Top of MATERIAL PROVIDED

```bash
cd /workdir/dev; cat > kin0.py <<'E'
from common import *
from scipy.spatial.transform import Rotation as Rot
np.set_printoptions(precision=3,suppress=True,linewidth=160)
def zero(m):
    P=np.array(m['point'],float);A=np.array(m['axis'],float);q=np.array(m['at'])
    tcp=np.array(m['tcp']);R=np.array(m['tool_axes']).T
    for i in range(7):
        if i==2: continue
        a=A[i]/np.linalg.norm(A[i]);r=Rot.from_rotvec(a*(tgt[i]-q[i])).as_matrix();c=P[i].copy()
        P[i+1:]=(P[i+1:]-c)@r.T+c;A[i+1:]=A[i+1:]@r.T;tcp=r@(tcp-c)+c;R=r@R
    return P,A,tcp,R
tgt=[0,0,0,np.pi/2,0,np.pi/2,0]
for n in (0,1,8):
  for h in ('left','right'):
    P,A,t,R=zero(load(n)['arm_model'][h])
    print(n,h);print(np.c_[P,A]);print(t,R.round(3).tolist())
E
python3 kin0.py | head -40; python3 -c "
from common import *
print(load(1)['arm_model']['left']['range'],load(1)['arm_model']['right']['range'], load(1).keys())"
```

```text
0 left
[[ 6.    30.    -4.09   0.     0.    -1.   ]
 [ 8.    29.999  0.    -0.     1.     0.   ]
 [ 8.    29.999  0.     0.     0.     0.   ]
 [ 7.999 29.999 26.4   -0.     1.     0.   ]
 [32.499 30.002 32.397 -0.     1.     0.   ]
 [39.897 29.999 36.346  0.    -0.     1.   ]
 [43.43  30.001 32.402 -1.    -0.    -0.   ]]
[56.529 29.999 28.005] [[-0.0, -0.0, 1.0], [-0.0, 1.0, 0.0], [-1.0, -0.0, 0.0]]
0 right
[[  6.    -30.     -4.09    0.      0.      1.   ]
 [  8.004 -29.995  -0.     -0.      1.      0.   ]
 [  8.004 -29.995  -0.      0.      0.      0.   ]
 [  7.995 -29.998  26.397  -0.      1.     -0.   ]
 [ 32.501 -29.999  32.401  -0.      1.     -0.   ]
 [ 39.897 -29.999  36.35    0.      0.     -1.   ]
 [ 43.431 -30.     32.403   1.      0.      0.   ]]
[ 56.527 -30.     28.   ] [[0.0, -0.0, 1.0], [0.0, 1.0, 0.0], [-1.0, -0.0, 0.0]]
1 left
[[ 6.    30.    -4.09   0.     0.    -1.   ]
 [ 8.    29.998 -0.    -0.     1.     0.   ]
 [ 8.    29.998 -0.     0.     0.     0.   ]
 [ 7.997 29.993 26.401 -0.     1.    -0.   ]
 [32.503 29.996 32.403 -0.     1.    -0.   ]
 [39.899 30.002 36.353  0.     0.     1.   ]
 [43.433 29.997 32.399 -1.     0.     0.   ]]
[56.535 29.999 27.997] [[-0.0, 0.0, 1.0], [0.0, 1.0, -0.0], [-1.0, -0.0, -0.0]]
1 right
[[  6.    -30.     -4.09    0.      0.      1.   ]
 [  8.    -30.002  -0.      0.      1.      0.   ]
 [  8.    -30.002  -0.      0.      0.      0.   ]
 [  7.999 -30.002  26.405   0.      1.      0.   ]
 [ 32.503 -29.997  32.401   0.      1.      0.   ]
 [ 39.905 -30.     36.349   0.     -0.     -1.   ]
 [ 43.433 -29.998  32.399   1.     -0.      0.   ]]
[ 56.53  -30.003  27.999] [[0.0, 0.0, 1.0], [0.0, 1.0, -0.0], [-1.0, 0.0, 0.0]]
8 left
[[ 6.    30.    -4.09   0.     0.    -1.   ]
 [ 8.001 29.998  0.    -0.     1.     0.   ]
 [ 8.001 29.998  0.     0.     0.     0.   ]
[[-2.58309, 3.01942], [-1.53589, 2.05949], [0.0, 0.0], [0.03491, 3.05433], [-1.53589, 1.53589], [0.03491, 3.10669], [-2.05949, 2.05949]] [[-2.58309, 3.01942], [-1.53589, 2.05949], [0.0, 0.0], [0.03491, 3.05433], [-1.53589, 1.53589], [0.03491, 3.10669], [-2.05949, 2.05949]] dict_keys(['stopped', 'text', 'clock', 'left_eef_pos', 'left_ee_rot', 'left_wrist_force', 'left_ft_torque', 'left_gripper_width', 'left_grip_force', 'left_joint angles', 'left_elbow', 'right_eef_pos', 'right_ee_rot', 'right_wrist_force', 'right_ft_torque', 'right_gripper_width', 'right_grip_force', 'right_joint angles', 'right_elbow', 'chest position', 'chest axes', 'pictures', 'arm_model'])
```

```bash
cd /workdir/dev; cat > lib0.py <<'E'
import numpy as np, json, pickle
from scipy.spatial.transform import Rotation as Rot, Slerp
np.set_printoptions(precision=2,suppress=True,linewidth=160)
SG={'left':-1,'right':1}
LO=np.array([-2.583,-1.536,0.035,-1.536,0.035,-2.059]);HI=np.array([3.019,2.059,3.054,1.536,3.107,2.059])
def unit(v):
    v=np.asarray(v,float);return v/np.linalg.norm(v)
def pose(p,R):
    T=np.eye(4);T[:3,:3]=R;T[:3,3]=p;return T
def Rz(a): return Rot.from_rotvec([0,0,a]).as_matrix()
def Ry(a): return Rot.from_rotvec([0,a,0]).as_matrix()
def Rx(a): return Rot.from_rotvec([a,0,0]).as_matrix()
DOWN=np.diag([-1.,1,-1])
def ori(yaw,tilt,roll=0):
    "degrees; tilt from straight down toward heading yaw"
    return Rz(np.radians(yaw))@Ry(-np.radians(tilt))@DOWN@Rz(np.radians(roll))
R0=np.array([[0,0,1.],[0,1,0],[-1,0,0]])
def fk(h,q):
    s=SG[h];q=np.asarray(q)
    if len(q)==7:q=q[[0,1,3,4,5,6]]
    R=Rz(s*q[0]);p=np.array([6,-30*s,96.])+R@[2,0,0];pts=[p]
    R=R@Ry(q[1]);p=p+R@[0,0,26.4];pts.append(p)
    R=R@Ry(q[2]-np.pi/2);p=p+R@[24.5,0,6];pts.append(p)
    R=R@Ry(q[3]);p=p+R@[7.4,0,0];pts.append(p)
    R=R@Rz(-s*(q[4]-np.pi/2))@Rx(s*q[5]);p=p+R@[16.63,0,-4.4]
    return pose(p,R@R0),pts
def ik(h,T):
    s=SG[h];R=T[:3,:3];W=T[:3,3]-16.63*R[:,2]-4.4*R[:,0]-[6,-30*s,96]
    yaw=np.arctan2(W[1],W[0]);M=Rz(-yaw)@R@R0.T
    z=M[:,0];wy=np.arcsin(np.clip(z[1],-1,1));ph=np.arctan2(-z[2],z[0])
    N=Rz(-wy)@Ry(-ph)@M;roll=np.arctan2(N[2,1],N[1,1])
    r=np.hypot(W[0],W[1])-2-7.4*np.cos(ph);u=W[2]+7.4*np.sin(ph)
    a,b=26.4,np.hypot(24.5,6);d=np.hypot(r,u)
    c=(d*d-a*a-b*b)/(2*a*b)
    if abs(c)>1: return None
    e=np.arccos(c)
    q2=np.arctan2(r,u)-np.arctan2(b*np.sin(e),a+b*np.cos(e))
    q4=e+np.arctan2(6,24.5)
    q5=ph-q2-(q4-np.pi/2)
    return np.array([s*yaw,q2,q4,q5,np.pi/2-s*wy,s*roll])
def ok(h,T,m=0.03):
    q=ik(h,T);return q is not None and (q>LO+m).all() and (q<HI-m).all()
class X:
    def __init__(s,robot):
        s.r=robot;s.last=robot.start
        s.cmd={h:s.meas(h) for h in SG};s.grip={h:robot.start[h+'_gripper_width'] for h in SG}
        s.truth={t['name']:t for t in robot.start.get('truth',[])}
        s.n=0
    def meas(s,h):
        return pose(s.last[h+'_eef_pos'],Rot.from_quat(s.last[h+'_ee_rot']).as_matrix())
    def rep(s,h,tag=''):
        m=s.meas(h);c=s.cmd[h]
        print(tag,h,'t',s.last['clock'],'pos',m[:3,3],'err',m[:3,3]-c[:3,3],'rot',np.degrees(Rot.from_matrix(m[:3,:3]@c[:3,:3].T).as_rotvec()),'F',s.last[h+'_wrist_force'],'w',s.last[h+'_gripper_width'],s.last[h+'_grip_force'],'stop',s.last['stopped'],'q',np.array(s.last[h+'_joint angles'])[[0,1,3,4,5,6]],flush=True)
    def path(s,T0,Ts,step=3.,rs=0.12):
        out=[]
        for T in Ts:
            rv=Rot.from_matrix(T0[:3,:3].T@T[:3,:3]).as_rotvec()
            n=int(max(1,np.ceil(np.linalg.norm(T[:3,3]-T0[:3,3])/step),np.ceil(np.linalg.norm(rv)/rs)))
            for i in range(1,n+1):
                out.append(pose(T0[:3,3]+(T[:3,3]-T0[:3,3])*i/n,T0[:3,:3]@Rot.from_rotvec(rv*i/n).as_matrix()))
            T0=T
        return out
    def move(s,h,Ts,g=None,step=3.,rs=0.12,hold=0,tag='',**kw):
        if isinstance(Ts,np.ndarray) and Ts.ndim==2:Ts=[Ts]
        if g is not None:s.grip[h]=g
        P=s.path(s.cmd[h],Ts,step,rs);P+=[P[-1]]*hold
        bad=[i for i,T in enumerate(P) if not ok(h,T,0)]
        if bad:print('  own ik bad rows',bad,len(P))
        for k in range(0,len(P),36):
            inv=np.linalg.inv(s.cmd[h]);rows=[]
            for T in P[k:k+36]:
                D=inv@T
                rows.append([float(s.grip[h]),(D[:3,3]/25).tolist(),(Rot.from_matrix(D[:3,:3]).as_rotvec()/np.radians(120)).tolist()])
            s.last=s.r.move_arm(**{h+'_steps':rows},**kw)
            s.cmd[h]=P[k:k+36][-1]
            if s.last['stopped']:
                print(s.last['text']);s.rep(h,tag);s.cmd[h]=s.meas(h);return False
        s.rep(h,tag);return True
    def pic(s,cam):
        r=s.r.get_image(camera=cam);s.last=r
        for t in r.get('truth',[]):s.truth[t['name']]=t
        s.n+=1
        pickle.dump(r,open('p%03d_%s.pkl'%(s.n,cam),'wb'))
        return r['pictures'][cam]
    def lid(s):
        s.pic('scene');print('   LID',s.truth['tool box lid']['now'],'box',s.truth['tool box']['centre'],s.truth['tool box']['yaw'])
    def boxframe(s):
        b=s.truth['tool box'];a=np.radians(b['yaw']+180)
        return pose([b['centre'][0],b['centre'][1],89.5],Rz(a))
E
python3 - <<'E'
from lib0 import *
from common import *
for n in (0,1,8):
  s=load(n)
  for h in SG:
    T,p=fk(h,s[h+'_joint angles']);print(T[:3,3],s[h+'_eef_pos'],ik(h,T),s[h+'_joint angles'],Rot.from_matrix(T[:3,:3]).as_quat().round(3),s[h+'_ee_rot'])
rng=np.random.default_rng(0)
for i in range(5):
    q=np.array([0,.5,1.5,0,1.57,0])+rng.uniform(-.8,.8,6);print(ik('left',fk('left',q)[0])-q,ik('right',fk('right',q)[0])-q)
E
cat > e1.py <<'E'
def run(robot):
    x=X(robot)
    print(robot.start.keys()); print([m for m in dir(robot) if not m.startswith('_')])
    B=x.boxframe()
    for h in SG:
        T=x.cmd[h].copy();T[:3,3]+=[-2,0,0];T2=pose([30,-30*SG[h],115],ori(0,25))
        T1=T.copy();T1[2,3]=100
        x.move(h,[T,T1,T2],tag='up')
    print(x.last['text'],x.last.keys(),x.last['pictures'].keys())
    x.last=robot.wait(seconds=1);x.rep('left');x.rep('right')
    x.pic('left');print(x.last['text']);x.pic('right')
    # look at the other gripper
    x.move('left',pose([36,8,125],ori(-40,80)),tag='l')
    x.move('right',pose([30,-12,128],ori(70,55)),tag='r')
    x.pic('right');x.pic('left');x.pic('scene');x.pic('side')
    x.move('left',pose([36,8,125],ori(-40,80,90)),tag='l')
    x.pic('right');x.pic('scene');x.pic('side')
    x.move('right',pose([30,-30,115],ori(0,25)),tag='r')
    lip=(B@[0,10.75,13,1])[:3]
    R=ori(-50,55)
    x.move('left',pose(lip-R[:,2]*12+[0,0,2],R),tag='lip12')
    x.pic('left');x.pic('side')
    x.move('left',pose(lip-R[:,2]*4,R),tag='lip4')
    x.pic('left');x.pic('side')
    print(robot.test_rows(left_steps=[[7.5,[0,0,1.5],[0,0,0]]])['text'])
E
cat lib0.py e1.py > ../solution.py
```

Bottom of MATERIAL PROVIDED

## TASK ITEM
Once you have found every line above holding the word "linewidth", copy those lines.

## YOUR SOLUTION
np.set_printoptions(precision=3,suppress=True,linewidth=160)
np.set_printoptions(precision=2,suppress=True,linewidth=160)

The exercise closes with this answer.